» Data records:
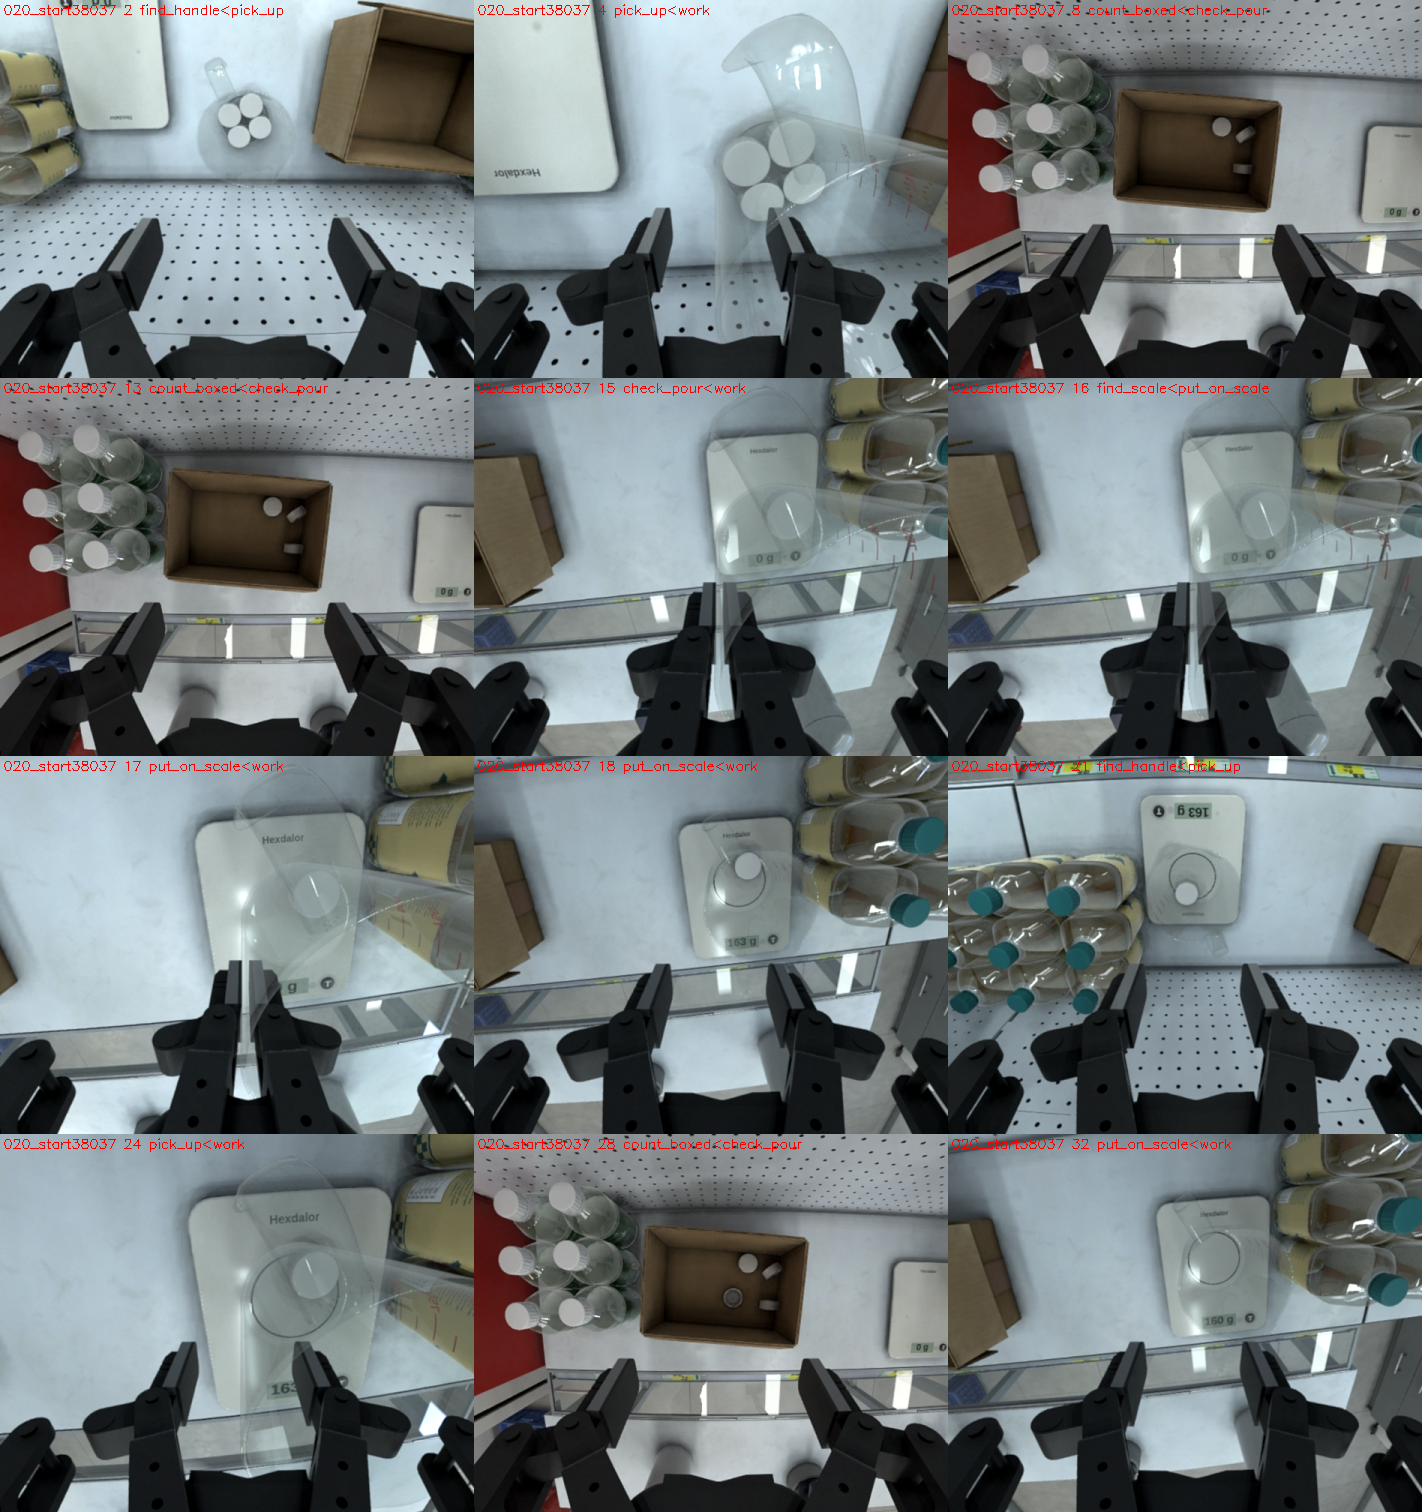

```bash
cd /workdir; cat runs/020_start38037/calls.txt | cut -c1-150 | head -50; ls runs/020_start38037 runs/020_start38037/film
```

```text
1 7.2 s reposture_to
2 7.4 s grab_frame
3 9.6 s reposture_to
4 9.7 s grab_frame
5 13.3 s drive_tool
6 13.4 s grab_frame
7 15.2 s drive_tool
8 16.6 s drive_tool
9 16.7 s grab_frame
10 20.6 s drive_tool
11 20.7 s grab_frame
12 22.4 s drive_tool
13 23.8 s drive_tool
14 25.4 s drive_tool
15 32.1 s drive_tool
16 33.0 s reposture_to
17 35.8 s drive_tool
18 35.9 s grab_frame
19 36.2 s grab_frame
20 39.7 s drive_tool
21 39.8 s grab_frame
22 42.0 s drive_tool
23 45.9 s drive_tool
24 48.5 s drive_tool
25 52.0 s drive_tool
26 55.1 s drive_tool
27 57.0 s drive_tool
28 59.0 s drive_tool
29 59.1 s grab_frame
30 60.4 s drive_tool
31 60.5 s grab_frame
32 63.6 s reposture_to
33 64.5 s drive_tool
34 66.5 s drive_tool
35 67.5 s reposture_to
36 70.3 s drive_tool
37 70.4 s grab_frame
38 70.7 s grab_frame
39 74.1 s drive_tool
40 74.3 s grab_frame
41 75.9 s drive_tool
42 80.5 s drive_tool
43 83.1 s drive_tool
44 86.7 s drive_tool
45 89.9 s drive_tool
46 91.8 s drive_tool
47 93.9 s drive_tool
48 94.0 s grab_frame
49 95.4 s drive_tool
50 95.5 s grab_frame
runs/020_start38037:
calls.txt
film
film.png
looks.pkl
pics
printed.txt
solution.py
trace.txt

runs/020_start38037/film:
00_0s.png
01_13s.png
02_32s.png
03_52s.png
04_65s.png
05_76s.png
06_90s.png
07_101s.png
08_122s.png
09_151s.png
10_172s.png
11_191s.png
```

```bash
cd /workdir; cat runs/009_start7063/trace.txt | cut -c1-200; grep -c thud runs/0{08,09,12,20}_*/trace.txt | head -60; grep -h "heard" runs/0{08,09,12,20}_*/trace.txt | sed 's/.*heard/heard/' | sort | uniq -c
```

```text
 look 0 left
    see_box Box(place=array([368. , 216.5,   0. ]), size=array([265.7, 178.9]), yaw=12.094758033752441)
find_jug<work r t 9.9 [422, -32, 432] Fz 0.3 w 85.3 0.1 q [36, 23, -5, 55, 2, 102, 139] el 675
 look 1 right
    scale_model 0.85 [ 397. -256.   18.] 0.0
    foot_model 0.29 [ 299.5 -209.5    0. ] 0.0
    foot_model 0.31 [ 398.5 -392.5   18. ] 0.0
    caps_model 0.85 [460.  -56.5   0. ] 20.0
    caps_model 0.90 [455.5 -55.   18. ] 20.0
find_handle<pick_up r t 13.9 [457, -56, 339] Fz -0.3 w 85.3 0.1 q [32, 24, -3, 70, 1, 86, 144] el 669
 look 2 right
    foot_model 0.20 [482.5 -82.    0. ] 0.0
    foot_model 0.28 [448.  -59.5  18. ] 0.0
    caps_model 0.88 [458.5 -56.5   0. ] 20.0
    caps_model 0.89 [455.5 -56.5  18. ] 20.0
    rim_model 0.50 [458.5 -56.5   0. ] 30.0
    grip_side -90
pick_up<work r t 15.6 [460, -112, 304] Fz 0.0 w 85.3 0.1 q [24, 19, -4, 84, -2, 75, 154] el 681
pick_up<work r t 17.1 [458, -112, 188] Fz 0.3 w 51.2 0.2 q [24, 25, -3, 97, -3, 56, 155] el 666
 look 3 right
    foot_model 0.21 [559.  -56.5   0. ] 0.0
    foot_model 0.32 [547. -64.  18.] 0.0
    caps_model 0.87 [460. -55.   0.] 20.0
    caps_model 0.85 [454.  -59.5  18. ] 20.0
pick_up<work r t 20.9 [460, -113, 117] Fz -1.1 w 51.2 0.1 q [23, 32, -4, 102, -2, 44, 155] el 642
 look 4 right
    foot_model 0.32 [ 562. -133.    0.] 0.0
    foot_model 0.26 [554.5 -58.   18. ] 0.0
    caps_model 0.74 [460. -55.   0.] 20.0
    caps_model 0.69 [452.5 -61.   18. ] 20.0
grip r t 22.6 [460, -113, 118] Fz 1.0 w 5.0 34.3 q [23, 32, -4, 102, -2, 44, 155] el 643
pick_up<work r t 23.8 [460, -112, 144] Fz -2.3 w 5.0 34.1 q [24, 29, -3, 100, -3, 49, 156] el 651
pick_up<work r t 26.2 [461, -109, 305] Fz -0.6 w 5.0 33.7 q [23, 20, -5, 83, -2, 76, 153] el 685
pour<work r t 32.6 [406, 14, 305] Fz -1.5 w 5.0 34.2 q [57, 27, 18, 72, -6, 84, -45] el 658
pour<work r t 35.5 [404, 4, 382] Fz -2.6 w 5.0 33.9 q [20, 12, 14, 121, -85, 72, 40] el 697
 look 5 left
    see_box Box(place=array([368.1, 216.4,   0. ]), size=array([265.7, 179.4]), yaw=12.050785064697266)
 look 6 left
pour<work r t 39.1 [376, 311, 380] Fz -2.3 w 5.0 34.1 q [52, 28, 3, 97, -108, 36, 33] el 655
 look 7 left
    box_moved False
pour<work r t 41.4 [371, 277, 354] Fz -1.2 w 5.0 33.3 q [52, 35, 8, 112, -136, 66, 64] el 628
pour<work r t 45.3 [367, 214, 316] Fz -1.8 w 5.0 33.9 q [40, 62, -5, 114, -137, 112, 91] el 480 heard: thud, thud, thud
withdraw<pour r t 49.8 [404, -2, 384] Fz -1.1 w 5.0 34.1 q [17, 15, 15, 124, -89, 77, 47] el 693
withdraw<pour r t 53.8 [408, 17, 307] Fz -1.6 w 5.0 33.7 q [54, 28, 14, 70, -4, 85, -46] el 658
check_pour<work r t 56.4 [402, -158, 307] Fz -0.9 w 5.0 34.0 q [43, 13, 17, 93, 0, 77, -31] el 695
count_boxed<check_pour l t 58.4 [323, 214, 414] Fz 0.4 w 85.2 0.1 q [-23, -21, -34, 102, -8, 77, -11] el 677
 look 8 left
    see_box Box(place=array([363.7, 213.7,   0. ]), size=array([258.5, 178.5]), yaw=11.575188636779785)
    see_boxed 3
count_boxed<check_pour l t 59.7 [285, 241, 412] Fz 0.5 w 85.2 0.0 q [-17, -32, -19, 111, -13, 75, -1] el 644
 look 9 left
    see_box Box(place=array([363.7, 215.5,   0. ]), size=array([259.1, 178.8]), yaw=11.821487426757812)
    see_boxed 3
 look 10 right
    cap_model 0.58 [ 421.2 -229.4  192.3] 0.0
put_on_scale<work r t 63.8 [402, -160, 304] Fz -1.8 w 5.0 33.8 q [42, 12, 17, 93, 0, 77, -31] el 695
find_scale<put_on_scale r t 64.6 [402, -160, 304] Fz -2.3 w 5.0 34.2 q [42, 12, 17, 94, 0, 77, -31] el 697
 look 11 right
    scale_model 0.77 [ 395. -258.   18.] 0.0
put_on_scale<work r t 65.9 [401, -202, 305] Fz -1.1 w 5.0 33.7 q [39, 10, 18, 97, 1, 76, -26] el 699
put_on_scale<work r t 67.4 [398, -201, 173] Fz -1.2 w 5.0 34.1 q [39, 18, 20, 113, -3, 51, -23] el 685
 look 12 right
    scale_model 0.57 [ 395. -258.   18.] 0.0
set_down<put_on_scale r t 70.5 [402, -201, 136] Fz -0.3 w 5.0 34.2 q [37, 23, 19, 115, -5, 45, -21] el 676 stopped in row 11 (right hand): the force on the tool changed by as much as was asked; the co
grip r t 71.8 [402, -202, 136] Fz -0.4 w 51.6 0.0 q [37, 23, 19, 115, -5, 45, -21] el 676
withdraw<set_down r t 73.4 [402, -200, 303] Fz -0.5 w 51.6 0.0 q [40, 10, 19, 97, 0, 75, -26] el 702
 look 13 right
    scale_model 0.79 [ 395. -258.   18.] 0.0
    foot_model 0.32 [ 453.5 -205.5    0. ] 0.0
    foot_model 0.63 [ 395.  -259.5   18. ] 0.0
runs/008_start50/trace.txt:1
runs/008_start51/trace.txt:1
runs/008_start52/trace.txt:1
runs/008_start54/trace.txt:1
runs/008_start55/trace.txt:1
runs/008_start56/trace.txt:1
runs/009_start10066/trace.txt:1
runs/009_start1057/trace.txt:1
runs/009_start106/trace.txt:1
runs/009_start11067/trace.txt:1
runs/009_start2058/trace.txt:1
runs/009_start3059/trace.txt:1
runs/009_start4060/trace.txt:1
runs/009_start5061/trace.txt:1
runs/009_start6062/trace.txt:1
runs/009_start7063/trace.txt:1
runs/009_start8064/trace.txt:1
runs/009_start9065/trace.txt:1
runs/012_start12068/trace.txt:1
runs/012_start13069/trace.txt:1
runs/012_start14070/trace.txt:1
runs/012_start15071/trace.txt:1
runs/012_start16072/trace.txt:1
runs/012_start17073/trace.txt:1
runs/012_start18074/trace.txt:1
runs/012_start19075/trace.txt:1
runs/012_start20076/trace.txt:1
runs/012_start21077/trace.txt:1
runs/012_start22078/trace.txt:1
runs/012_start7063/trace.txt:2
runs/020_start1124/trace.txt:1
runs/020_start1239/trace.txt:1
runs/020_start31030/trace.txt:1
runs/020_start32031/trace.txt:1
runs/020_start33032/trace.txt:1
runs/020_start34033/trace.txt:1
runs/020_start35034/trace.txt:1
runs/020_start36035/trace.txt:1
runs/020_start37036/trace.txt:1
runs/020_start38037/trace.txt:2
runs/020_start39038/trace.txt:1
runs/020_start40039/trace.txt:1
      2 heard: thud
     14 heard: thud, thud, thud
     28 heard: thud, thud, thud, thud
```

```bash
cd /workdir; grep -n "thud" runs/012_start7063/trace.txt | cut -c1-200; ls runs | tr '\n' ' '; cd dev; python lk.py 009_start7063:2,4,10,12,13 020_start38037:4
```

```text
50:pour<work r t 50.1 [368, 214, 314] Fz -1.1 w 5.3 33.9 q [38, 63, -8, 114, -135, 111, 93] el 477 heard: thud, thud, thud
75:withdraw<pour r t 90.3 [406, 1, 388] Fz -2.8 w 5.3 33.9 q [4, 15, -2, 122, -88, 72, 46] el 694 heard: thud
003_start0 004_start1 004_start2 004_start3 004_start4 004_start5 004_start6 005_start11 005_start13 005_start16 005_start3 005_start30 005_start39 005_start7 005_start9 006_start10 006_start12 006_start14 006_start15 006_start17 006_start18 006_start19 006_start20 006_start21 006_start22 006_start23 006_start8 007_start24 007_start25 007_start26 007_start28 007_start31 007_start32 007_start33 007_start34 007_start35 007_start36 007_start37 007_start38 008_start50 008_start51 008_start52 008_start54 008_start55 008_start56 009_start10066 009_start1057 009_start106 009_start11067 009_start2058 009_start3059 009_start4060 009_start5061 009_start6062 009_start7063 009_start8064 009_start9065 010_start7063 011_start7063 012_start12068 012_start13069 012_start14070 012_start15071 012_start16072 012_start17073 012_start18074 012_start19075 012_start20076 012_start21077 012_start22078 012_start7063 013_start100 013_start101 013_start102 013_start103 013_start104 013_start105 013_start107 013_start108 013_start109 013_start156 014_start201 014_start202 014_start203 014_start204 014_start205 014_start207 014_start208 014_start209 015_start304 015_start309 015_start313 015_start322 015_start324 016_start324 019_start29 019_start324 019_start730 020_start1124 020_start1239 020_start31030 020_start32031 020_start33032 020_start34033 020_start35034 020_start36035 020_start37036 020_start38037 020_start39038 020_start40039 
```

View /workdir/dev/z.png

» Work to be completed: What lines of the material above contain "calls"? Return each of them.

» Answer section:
cd /workdir; cat runs/020_start38037/calls.txt | cut -c1-150 | head -50; ls runs/020_start38037 runs/020_start38037/film
calls.txt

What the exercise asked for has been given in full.